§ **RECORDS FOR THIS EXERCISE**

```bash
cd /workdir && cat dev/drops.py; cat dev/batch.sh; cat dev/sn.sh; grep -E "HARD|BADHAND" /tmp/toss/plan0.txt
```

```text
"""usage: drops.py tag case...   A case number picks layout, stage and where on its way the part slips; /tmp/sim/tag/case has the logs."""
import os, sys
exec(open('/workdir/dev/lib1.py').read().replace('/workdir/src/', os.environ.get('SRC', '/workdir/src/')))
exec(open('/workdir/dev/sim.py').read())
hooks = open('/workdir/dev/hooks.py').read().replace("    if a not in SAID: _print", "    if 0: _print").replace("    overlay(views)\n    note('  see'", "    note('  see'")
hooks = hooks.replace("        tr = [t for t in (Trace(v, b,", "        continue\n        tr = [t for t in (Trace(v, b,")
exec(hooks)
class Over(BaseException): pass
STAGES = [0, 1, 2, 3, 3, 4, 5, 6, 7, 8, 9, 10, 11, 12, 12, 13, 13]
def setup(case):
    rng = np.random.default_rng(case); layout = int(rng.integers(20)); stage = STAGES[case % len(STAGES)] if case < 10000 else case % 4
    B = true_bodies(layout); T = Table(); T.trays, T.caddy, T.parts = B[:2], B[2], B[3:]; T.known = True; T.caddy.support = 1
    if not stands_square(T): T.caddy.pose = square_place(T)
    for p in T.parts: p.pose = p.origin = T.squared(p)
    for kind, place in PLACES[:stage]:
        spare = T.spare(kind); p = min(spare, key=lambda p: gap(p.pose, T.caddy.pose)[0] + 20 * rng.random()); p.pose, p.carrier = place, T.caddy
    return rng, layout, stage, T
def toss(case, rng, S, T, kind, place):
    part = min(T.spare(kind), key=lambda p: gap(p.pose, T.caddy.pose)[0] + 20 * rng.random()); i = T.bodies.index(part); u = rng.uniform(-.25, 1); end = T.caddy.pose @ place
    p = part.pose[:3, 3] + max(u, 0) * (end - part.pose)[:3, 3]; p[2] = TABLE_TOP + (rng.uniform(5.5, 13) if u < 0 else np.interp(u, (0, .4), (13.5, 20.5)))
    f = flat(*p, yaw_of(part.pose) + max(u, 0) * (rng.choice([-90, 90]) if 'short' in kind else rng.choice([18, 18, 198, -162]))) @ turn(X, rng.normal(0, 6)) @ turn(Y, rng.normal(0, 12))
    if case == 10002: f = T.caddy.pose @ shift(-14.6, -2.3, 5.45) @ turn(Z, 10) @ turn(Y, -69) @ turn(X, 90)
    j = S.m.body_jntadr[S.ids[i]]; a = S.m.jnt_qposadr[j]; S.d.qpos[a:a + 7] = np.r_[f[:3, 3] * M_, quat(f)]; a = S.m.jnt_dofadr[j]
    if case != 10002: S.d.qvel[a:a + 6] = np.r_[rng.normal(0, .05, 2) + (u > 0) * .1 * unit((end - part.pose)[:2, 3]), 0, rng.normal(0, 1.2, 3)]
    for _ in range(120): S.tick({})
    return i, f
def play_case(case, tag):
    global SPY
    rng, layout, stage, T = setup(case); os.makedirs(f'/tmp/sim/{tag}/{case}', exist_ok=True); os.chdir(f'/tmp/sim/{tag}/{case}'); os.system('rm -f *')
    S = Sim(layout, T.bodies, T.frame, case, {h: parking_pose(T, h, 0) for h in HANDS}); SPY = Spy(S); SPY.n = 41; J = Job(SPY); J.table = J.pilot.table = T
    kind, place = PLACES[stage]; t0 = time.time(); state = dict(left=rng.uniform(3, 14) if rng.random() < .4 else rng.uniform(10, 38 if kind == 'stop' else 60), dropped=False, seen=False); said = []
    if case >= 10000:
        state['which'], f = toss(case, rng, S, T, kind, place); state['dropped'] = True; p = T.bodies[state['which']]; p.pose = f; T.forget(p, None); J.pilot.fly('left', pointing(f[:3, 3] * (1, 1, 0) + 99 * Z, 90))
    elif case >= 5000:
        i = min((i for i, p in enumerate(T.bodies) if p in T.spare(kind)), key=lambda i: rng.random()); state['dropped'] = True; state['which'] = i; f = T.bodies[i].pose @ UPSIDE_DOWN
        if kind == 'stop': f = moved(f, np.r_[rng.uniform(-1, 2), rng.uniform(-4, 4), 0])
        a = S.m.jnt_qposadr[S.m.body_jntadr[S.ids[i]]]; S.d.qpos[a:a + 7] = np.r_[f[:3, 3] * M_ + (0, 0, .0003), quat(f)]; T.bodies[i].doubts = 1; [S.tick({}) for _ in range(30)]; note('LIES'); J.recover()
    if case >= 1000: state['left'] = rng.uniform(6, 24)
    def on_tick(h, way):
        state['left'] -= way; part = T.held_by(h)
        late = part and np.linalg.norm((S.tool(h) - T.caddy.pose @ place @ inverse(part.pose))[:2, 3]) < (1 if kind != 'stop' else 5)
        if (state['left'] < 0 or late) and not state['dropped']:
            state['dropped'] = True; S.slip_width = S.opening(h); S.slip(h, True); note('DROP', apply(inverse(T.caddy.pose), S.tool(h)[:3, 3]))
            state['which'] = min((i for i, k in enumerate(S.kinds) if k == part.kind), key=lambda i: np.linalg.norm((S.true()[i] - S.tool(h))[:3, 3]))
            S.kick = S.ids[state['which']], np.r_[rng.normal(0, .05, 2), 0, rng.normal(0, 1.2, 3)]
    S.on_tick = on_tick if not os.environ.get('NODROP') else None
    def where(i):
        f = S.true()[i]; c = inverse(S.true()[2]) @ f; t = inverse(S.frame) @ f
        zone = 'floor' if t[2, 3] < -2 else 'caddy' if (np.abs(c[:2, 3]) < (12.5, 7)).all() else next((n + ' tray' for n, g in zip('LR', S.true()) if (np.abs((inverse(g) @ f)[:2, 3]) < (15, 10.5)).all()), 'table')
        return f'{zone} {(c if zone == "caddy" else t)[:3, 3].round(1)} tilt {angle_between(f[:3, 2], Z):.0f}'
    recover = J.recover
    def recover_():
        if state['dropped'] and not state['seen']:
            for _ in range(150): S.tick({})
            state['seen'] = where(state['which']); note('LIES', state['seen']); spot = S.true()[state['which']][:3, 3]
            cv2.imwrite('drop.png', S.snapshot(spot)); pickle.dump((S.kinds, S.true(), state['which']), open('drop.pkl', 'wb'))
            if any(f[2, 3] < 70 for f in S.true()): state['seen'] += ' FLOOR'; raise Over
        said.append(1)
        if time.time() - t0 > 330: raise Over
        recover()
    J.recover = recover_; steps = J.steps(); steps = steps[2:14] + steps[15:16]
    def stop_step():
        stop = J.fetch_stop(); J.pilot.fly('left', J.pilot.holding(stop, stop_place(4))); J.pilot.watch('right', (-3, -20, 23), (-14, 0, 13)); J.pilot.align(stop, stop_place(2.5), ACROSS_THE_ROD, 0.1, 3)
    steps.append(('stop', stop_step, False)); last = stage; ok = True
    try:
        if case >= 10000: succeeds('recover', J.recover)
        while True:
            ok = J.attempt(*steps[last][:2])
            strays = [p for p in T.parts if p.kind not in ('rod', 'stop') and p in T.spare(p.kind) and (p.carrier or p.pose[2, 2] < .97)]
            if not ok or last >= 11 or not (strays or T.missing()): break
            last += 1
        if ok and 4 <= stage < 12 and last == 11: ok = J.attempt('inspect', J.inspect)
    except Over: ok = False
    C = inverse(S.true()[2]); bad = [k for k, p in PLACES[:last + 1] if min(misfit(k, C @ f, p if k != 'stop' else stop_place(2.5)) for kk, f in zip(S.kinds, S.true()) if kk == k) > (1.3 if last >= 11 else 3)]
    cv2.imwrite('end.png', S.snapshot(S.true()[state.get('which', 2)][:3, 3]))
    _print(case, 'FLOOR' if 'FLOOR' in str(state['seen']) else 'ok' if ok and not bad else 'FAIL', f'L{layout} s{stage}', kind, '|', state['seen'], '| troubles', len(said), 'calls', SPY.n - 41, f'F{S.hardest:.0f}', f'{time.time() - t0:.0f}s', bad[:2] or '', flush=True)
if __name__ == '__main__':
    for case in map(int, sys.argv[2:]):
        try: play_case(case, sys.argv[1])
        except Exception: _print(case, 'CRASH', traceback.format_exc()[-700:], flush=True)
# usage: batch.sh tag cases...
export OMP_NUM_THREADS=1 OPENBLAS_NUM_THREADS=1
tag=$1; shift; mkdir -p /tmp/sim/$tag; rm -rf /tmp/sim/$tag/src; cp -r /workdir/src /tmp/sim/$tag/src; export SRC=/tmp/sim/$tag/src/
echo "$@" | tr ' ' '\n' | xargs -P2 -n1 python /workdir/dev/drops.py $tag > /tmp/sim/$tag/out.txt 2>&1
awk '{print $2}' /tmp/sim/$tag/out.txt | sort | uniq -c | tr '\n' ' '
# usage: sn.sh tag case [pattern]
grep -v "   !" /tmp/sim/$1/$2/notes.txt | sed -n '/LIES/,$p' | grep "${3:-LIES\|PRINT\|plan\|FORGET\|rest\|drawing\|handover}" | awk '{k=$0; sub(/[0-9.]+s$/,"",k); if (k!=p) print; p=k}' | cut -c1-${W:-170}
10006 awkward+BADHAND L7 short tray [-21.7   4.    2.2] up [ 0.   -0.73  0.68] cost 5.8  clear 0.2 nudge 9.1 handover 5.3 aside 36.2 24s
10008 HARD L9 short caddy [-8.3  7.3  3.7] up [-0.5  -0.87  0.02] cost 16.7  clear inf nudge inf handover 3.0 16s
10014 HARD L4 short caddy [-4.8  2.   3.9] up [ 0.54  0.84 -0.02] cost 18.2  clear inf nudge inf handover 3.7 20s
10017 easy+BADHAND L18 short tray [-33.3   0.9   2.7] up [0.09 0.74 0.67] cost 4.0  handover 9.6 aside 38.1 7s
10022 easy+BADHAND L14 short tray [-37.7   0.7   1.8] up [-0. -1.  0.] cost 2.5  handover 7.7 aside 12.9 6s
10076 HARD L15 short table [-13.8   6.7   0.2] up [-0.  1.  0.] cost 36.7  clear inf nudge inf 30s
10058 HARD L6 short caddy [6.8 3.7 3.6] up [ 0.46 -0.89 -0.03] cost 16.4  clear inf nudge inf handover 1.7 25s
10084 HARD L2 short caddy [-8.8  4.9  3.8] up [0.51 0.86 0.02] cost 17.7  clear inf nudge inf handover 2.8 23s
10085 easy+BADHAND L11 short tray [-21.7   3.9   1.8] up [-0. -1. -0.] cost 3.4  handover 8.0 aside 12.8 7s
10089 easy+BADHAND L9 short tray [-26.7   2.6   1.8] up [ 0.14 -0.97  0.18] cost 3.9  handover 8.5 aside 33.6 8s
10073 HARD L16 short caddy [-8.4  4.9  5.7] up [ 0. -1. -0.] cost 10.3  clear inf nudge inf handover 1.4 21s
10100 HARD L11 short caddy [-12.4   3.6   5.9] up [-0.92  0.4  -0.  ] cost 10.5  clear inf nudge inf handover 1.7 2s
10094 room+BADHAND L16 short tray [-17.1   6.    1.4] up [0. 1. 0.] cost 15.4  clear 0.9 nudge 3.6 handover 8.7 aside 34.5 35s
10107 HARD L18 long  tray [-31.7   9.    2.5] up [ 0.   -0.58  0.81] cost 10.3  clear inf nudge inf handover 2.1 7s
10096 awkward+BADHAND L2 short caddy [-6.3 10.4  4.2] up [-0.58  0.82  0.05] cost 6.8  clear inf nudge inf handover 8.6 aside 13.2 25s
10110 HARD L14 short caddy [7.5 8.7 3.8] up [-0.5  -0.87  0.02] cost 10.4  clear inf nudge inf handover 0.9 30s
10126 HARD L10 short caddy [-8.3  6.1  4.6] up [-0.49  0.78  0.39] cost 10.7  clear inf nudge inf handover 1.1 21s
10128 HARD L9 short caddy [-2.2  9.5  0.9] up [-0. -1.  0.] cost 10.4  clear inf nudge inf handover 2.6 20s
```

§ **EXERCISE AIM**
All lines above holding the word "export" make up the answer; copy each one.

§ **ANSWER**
export OMP_NUM_THREADS=1 OPENBLAS_NUM_THREADS=1
tag=$1; shift; mkdir -p /tmp/sim/$tag; rm -rf /tmp/sim/$tag/src; cp -r /workdir/src /tmp/sim/$tag/src; export SRC=/tmp/sim/$tag/src/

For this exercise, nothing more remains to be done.